Cold Case

cloud
It is early here at the farm, the light is not yet up and the stars wink down impassively on our little world. People are flooding into the city for the inauguration, and I am happy to be away from it.

They say the crowds will not be as big as they were last time, but I am taking no chances.

Things are different down here than they are Up North- so few miles under the wheels and such profound variance in the news. I swerved across the farm road to put the driver’s side window close enough to the mail box to snag the little haul of a week’s country mail as I pulled up to the farm yesterday.

The Culpeper Clarion Bugle is not the Post or the NY Times. There is no magisterial coverage on What Must Be Done, or How We Must Do It.

I glanced at the front page as I disemboweled the paper of its advertising supplement- the only reason people read the thing past the “student athlete of the week” feature. I tossed the mostly junk mail to the floor on the passenger side of the Panzer. The front page announced that the director of communications for the County abruptly stepped down. The implication is some sort of scandal, well covered up, of course, and a change to the means of collecting the hated Personal Property Tax.

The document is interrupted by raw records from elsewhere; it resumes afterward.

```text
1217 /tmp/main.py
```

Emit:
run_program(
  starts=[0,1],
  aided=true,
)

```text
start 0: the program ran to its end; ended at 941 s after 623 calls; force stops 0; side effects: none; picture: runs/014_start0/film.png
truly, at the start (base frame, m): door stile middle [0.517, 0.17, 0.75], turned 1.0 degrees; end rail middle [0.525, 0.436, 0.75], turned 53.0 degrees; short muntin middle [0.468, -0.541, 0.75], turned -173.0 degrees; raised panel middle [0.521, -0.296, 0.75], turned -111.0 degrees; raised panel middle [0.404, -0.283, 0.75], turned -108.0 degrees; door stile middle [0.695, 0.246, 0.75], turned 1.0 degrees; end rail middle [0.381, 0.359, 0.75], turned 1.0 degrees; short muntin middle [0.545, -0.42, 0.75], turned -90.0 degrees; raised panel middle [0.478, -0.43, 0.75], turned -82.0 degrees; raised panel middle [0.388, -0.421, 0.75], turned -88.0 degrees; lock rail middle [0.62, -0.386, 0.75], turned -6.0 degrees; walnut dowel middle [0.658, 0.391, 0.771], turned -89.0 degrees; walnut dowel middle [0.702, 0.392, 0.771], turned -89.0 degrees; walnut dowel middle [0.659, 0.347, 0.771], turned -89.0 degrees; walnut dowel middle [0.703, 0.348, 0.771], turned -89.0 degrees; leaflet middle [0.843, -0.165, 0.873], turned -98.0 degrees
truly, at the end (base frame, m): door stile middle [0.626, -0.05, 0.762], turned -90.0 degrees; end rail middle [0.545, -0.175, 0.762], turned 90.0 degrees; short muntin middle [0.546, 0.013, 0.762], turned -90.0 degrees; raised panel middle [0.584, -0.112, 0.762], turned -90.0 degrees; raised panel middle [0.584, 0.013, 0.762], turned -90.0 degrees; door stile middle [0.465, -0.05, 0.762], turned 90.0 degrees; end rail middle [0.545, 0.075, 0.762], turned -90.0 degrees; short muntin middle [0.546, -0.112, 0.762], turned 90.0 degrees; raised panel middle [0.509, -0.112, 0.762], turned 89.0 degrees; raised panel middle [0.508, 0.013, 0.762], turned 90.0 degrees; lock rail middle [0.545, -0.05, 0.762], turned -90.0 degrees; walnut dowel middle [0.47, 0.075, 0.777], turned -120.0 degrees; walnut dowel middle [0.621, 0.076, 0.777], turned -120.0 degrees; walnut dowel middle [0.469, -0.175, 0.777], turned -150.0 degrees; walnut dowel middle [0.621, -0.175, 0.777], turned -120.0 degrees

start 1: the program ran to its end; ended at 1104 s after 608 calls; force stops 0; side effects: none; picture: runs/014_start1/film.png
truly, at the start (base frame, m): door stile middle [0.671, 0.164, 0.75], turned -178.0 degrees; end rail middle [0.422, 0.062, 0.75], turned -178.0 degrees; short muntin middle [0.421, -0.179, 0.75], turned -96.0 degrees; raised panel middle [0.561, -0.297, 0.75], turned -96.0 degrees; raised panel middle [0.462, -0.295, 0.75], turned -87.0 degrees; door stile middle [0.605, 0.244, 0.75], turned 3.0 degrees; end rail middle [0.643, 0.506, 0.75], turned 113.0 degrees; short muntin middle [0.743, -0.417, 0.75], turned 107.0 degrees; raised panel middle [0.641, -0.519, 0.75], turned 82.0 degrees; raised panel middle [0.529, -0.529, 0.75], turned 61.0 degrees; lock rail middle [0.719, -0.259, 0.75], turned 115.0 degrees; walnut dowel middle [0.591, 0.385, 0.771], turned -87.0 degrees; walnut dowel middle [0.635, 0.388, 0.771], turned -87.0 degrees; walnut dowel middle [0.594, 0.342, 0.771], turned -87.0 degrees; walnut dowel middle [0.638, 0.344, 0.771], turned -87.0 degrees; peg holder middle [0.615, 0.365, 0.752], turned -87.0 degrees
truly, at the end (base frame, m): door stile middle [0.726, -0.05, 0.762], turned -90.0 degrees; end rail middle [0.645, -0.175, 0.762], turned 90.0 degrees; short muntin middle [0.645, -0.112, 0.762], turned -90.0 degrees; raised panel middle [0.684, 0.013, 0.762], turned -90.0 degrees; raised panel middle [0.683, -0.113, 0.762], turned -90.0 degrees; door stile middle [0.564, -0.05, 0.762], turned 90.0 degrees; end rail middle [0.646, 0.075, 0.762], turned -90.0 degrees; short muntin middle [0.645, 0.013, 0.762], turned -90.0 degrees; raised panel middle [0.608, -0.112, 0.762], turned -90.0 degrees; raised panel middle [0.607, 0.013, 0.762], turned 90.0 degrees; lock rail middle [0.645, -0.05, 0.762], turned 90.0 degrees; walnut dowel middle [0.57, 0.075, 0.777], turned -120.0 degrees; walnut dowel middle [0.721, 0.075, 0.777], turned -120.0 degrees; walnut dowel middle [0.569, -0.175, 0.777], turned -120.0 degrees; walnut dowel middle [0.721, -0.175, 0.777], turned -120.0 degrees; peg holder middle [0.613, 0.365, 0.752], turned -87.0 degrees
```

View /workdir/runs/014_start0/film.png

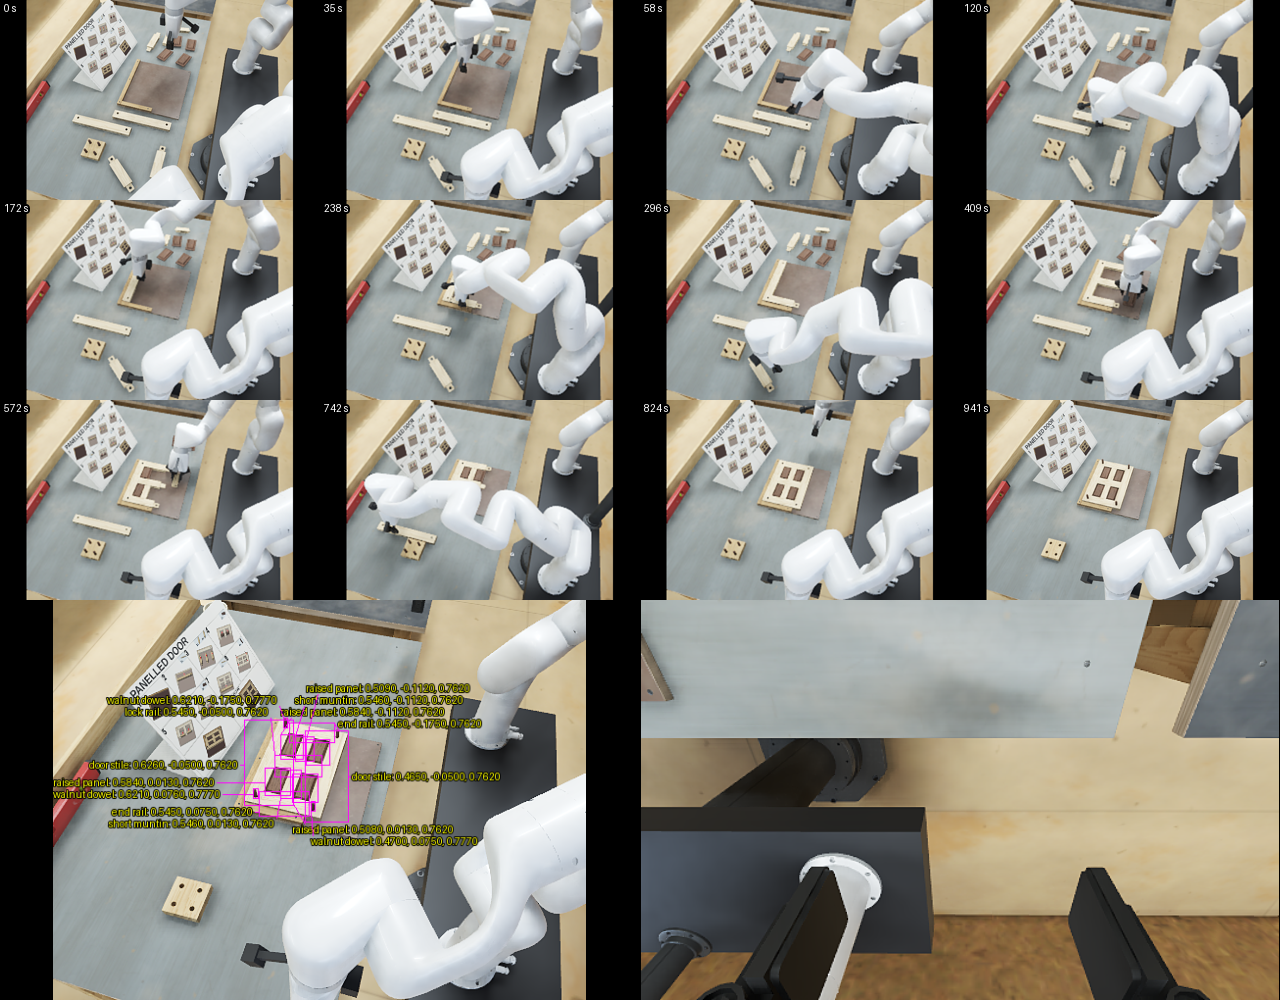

Those were the above-the-fold news- below and to the right was a late-breaking story, and a sensational one. The headline to the story was dramatic: a 32-year-old murder case had been hauled out of cold storage and solved.

Amazing. We don’t even pay attention to murders back up in The District, though Blue Arlington and bustling Purple Fairfax can barely get through the daily dose of awfulness and get ready for what is to come tomorrow, much less worry about what happened decades ago.

That is normally reserved for the obituary pages- American politics burying its dead in the morgue of the Washington Post. I read the paragraphs on the front page and then followed the story that was scattered through pages six and seven- the whole front section.

This was a driveway moment indeed, and I did not get around to unloading the car or shouting “Natasha!” across the scrub trees and fields to let the Russians know I had turned up.

As I unloaded dry food and supplies from the Panzer I marveled at the story.

This story was more sensational than the last big murder case here, the one where Culpeper Deputy Daniel Harmon-Wright shot to death an unarmed woman who was sitting alone in her car. Fauquier Commonwealth’s Attorney James Fisher, a bluff balding man with a burly physique and a direct manner was appointed to handle the case. He also is presiding over the case of the ancient killing of Brad Baker in The Plains.

A prisoner at the Mt. Olive Correctional Facility confessed after being confronted by a grand jury and admitting he had been the triggerman on“a slaying that had gone unsolved for more than three decades.”

Cold case city! And the more I read there in the driveway the more intrigued I got. The story had everything: passion, big money, big property and the microcosm of life in the outer reaches of the Northern Virginia horse country.

There is a lot of money in Loudoun and Fauquier Counties. The Mellons bought the acreage to have a place to ride deep into the fall and early in the spring. I remember when I was exploring there to see if I could find the right property in which to invest. My search took me further south to the more bucolic fields and pastures of Culpeper- but along the way and on little-traveled farm roads, I saw the outlines of what that money could do.

Like the private jet landing strip that appeared at the end of a lane outside Upperville.

The Plains is the exit you would take to get there from the great concrete swath of I-66 after passing through Thoroughfare Gap and arriving in a place as different from the District as you can imagine.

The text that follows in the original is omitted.